Алва кинул взгляд на вино и улыбнулся уголками губ:
– Валентин в своем духе. Ричард, полагаю, „Слезы“ предназначались лично вам – этот их сорт хороший и редкий, но я всегда предпочитал „Кровь“, вы же „Слезы“ любите. Открывайте, вечер располагает. Герард, присаживайтесь и составьте нам компанию.
Герард кивнул и уселся на пол рядом с Диконом. От вина от тоже не отказался, выбрав „Кровь“ – то ли подражал Ворону, то ли и вправду любил ее больше „Слез“. Впрочем, какая разница. Тем более, вкусы и пристрастия часто перенимаются у тех, кого мы уважаем или любим.

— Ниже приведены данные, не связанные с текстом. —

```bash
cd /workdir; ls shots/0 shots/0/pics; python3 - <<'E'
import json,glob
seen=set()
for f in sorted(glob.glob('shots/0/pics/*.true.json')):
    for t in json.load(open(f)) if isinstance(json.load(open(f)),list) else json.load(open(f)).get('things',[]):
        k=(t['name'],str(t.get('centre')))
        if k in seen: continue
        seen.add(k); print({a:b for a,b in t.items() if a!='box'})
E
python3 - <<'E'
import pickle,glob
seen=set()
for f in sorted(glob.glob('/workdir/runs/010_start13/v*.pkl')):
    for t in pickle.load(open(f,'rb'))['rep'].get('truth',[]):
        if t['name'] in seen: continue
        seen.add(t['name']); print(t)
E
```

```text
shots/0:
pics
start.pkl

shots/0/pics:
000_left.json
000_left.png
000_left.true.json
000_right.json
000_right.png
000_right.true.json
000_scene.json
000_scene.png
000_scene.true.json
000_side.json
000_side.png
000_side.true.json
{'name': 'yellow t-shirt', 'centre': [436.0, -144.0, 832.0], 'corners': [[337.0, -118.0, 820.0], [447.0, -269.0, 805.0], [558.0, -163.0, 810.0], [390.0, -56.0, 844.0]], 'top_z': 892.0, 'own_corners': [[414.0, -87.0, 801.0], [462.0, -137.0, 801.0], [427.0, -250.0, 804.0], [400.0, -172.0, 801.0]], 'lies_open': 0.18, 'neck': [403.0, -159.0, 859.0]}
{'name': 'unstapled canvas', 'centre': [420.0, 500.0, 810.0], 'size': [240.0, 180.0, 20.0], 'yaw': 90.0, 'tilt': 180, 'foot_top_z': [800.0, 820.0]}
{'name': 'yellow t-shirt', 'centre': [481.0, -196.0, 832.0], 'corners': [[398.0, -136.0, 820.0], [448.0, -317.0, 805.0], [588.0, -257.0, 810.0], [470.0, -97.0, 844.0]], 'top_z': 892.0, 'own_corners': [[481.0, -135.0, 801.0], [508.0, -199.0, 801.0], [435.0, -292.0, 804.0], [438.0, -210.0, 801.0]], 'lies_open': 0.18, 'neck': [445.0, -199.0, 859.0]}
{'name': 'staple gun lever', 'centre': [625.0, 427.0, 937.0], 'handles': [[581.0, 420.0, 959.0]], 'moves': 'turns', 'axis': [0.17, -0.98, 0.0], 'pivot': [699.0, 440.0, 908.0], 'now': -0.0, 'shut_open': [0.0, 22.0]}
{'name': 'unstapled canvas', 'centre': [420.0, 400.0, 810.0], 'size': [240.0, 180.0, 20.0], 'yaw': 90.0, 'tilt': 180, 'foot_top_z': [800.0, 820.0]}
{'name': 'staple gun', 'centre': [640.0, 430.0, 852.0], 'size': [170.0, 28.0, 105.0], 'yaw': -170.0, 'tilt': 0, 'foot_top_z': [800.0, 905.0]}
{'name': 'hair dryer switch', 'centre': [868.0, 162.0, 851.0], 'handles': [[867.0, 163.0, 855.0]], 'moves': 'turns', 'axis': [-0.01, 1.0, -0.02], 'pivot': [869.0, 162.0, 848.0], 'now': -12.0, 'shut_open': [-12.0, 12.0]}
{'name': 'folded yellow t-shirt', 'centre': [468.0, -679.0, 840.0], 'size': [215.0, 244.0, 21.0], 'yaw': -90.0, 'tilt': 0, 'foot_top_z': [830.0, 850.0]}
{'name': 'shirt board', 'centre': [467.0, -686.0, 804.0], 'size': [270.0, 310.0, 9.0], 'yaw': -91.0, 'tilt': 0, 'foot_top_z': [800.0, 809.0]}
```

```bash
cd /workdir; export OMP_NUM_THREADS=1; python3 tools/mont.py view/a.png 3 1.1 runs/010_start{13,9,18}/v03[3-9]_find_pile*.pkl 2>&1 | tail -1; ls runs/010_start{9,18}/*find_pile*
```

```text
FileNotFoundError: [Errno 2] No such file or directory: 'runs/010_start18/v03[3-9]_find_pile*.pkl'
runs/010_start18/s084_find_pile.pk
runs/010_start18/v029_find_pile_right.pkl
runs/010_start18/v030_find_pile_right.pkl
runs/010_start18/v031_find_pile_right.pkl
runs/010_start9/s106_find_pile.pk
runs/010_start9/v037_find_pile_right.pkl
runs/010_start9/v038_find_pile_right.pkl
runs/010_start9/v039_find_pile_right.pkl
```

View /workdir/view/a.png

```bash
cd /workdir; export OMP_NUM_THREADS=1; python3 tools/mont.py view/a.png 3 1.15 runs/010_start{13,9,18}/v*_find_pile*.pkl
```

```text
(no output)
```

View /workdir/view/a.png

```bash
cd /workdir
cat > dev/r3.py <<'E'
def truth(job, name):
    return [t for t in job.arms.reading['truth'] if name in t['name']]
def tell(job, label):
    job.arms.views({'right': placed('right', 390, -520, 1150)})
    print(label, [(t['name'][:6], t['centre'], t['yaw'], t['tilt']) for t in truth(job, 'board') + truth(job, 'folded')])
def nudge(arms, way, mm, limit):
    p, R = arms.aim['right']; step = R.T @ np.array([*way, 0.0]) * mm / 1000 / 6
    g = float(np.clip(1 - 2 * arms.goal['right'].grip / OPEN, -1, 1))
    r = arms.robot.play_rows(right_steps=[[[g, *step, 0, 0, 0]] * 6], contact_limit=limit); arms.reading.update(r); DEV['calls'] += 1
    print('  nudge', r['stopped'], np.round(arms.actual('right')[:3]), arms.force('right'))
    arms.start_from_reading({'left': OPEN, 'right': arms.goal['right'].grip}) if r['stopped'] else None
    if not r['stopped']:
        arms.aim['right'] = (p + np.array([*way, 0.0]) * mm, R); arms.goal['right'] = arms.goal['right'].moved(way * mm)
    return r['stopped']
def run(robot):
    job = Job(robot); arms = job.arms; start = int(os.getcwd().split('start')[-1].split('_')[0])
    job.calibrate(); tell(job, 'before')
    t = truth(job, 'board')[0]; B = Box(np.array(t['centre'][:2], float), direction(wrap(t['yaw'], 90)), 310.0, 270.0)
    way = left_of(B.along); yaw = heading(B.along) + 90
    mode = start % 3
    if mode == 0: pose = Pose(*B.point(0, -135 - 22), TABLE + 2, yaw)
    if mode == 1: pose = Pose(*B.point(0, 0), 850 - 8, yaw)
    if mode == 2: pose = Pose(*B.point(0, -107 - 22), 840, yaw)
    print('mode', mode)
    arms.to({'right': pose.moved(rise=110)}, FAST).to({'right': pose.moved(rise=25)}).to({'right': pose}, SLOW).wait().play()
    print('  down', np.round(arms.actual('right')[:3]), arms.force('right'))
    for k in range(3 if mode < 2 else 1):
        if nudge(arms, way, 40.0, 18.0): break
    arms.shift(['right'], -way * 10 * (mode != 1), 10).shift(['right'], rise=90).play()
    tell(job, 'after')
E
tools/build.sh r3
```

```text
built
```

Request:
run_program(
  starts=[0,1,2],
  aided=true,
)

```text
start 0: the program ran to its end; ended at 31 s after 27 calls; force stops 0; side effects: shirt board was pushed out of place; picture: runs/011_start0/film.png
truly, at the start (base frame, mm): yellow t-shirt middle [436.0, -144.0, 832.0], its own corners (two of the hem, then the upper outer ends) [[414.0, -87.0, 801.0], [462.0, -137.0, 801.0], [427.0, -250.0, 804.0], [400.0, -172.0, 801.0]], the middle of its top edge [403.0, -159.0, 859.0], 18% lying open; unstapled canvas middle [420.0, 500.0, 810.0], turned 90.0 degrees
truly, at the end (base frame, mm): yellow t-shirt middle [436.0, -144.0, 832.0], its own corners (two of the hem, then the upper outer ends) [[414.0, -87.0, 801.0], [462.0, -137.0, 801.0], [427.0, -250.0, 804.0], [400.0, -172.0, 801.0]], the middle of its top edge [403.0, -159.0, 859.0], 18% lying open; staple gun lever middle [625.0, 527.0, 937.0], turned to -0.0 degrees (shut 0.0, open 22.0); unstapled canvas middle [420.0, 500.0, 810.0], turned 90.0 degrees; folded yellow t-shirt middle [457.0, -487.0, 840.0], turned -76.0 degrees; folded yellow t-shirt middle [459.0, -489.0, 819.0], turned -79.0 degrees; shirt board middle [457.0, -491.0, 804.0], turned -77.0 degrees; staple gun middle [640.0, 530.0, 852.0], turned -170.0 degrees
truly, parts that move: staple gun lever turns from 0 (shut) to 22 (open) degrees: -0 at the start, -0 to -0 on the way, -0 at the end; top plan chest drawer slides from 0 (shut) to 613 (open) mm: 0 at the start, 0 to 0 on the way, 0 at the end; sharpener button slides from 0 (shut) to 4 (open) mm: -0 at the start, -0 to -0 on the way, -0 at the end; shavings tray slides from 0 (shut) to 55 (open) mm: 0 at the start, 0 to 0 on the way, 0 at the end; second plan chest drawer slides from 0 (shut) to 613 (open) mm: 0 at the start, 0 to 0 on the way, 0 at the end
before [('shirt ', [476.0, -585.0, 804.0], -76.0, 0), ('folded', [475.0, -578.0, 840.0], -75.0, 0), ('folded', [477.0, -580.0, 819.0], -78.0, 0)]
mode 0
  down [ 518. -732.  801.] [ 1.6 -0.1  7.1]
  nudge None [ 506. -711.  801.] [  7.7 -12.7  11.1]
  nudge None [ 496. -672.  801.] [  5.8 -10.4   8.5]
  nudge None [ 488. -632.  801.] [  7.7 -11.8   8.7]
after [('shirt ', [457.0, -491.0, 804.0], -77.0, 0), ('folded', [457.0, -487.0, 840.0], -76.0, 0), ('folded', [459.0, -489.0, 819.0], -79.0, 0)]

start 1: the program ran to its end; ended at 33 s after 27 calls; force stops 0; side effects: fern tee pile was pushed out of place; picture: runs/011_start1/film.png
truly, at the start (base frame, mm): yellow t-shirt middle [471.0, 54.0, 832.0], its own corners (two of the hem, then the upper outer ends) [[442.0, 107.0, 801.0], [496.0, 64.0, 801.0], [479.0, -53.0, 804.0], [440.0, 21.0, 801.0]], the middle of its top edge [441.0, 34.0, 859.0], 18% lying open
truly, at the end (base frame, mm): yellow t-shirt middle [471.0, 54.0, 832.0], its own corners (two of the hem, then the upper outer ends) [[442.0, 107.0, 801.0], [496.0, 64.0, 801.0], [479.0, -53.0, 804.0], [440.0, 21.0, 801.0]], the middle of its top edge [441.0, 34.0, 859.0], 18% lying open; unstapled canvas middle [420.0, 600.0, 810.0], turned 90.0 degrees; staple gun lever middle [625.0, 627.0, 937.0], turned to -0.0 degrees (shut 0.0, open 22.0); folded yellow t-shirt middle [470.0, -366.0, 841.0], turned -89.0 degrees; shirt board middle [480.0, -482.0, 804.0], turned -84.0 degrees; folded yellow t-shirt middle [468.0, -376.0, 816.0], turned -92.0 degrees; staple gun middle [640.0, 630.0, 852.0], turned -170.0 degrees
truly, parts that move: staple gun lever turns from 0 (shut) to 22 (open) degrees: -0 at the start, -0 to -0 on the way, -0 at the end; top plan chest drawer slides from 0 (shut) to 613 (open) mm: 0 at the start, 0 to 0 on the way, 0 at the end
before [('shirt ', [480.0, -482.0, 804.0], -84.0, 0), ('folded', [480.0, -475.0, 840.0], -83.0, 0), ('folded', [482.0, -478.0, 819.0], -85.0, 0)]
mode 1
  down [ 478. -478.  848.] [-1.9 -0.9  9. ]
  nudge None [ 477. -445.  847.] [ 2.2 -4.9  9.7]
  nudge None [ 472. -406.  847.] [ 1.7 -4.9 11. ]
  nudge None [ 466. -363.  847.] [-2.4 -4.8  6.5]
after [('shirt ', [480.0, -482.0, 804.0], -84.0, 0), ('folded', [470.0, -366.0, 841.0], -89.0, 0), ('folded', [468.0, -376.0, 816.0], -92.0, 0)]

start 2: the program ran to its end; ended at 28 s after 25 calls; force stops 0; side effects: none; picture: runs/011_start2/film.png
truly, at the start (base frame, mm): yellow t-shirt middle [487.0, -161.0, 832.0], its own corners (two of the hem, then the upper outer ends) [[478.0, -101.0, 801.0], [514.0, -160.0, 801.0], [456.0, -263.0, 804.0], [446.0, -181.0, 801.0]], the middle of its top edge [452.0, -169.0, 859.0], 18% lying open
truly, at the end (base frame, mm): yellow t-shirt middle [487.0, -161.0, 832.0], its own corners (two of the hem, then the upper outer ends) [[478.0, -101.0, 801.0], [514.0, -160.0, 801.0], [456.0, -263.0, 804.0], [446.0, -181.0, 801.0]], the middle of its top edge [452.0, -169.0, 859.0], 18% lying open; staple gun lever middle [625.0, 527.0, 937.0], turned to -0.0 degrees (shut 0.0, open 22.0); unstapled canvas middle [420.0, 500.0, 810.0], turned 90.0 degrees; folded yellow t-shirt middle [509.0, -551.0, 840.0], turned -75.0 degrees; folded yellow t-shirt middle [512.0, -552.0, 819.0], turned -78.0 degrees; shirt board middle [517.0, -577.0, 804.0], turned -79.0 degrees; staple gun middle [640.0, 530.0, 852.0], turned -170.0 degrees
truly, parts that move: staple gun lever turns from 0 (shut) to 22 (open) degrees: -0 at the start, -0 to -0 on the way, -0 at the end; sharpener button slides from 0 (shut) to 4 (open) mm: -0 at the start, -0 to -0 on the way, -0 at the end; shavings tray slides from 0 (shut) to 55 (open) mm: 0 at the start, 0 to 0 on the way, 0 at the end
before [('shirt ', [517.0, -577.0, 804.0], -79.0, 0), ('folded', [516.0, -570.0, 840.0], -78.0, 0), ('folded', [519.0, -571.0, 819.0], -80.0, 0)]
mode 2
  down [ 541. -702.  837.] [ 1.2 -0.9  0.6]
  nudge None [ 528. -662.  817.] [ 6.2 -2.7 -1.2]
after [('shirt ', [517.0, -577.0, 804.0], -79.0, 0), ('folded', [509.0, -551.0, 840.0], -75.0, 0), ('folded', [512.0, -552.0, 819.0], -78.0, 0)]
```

Да уж, Придд в своем репертуаре – помнит даже то, какое вино предпочитает Ричард Окделл. А вот стремление к широким жестам – это определенно из желания подражать Алве. Чего стоила одна только дарственная, в которой Придд передавал свой дом в Олларии и все его содержимое в управление Левию, чтобы пустил вырученные деньги на помощь жителям города – родным казненных, погибших в Доре, пострадавшим во время правления „г-на Альдо-в-Белом“!
Большинство дорогих безделушек Левий пустил с молотка, но сам особняк продавать не стал – настоял на том, чтобы Валентин принял его обратно. Интересно, что там теперь внутри? Какие-то вещи привезут из Васспарда, какую-то обстановку Придд поручил купить слугам… Деньги у него были, но сам он времени на дом сейчас не тратил, возвращаясь туда только на ночь.
А от него самого помощь была только одна – рассказать Роберу о том, что никто не был виноват в том, что доски в Доре оказались гнилушками. Несколько десятков людей вернулись с каторги живыми, но… Но даже это было сделано лишь благодаря Герарду – сам он далеко не сразу сообразил, что, выяснив правду, нужно спасать невиновных.